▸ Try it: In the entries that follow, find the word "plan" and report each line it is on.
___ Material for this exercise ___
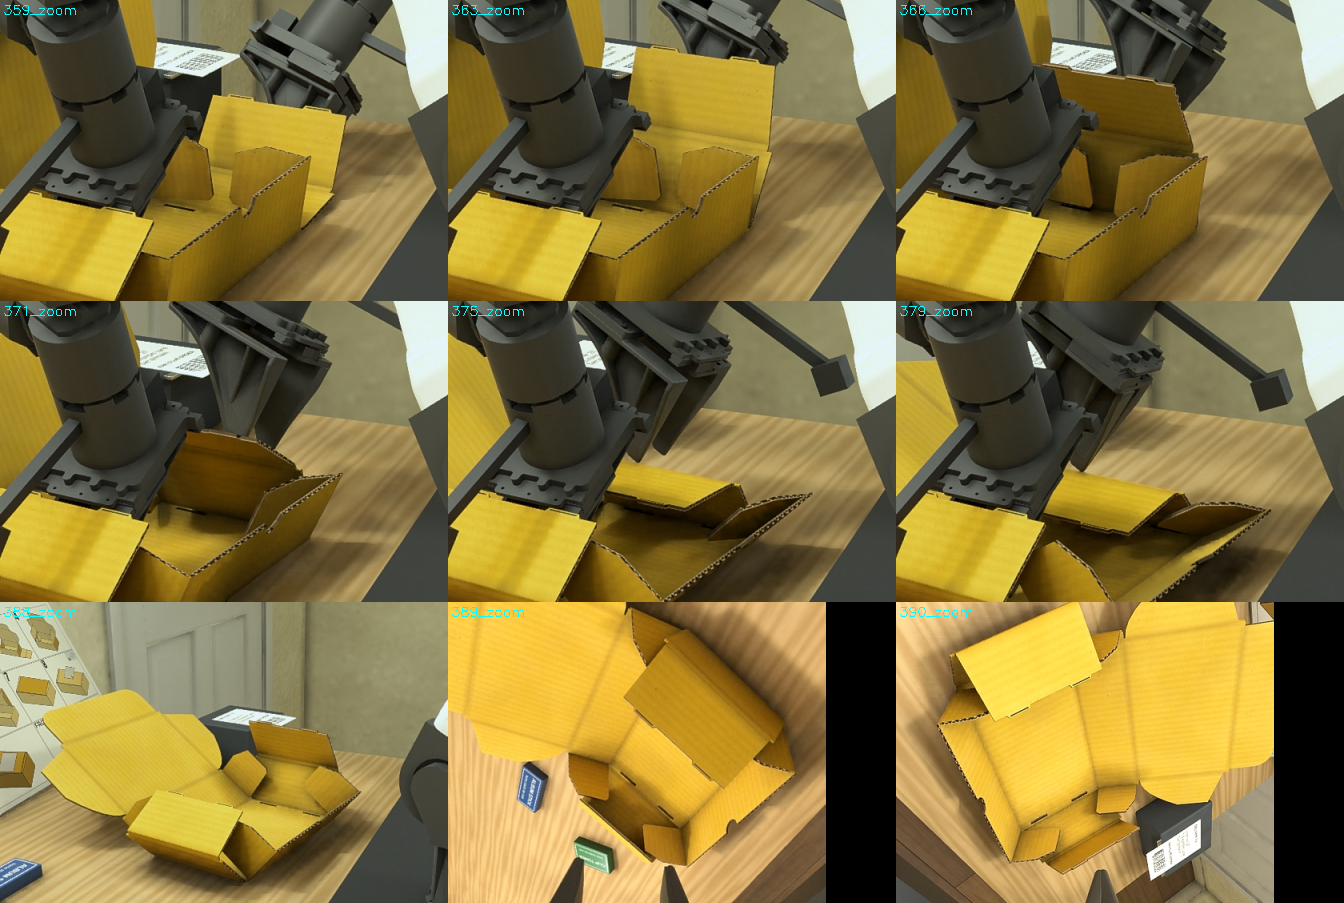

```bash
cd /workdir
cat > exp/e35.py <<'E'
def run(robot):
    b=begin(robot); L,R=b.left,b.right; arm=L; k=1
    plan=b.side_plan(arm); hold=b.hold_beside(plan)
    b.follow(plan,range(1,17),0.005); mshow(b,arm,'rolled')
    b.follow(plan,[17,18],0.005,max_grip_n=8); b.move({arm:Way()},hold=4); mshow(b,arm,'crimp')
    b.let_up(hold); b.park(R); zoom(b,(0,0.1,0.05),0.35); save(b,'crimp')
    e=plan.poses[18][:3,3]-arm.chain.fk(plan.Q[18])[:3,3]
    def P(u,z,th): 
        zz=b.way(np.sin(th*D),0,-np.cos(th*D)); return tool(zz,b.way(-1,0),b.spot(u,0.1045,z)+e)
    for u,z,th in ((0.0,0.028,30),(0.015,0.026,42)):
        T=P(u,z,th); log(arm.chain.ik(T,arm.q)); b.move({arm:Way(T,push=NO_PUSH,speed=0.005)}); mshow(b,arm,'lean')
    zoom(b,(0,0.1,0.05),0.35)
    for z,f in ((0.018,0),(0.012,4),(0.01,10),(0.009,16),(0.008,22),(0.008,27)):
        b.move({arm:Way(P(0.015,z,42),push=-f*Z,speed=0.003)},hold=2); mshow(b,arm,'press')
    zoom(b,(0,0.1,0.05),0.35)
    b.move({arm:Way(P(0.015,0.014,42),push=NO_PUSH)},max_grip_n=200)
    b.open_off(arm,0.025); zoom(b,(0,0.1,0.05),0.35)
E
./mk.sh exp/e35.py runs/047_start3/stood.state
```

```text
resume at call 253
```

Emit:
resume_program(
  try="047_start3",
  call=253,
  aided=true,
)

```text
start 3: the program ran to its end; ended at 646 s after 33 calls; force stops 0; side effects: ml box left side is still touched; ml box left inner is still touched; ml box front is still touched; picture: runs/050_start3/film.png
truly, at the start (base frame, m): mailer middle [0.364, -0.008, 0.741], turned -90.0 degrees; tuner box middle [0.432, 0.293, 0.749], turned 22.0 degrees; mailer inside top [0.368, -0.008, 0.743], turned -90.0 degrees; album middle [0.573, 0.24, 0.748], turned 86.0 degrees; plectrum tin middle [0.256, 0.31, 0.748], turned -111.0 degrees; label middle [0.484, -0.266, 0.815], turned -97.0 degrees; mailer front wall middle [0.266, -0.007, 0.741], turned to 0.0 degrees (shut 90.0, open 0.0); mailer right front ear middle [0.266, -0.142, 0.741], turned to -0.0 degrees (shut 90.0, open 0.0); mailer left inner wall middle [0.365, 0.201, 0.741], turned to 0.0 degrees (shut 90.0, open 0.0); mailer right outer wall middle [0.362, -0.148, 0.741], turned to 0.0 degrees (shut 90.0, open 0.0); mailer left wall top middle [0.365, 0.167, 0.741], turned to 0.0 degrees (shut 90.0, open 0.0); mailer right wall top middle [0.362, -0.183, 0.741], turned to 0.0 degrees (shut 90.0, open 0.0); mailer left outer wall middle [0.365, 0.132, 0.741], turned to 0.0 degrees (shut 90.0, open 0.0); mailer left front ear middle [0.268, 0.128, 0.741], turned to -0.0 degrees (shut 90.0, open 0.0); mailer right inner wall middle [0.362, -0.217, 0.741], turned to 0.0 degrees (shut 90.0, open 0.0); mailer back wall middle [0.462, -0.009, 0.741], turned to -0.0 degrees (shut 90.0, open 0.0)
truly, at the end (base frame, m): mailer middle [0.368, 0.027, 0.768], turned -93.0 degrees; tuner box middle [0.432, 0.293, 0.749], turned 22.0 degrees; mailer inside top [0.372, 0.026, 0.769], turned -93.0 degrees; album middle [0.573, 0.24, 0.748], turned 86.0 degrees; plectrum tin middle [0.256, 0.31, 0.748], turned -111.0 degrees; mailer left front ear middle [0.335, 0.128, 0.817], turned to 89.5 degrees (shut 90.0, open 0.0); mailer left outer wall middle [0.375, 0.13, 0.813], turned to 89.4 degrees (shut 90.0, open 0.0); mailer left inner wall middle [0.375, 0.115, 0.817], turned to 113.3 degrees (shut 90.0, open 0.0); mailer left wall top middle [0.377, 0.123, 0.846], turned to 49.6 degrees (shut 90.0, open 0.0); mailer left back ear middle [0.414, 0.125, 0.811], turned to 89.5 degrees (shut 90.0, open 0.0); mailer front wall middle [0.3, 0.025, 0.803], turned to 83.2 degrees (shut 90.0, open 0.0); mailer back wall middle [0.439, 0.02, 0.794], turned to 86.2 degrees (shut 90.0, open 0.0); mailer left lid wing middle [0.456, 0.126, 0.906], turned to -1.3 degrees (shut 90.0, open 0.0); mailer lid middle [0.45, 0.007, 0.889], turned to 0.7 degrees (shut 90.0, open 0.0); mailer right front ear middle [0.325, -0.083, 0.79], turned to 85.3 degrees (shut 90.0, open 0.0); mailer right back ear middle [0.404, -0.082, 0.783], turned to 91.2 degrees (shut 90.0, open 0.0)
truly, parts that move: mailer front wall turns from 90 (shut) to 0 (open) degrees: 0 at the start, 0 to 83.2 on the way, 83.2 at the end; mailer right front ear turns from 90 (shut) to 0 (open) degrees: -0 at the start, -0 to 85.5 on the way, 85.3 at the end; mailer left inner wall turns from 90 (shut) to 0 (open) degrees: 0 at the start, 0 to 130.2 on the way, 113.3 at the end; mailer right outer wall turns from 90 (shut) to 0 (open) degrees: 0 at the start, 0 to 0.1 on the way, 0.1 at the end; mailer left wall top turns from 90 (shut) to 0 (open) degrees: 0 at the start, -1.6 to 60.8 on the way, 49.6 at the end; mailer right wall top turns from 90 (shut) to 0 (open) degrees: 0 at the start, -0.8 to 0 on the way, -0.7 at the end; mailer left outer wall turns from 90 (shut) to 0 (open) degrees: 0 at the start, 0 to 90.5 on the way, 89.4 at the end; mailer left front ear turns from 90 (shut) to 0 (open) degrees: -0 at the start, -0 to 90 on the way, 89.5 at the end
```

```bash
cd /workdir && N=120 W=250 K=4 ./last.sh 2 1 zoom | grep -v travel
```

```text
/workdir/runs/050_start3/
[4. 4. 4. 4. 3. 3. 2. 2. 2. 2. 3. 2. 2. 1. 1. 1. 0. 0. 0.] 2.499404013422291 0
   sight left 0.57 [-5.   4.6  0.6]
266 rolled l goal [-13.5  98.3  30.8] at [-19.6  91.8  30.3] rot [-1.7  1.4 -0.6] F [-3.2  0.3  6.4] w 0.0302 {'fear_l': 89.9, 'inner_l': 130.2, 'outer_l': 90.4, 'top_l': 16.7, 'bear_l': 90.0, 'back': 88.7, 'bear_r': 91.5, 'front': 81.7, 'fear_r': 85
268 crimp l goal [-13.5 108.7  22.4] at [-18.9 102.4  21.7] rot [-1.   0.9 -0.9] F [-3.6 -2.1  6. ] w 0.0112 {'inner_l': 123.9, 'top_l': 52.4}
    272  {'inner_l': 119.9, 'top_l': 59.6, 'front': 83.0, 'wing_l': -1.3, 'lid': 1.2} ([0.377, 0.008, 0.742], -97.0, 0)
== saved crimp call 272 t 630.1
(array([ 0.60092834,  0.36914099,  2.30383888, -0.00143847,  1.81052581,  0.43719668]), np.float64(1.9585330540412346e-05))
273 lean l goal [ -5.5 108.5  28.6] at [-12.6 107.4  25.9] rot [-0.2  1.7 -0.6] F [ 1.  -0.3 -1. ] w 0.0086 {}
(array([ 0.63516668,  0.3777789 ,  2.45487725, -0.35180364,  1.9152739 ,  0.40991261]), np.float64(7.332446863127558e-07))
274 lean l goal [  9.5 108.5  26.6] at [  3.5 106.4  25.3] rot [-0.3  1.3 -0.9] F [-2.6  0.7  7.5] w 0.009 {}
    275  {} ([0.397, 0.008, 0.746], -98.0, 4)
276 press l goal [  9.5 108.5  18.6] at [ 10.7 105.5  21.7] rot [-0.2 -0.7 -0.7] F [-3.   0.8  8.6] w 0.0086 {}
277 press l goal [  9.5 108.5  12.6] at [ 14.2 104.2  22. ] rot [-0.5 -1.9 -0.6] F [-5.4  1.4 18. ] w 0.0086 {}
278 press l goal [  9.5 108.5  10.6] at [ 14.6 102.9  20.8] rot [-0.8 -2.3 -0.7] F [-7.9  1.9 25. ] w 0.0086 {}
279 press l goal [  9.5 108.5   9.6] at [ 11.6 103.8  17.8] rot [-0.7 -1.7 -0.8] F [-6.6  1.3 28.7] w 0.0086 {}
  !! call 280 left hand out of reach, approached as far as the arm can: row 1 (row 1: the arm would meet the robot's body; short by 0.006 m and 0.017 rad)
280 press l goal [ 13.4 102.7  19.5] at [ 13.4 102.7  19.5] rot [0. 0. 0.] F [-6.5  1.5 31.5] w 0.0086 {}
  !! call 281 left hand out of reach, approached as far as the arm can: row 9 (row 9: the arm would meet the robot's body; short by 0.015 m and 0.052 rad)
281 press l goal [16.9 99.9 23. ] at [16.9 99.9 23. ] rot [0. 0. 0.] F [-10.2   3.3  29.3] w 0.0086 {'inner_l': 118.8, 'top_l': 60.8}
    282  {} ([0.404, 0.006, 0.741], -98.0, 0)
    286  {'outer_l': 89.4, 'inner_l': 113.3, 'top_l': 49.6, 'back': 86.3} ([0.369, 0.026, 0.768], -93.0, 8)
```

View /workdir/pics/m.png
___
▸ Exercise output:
    plan=b.side_plan(arm); hold=b.hold_beside(plan)
    b.follow(plan,range(1,17),0.005); mshow(b,arm,'rolled')
    b.follow(plan,[17,18],0.005,max_grip_n=8); b.move({arm:Way()},hold=4); mshow(b,arm,'crimp')
    e=plan.poses[18][:3,3]-arm.chain.fk(plan.Q[18])[:3,3]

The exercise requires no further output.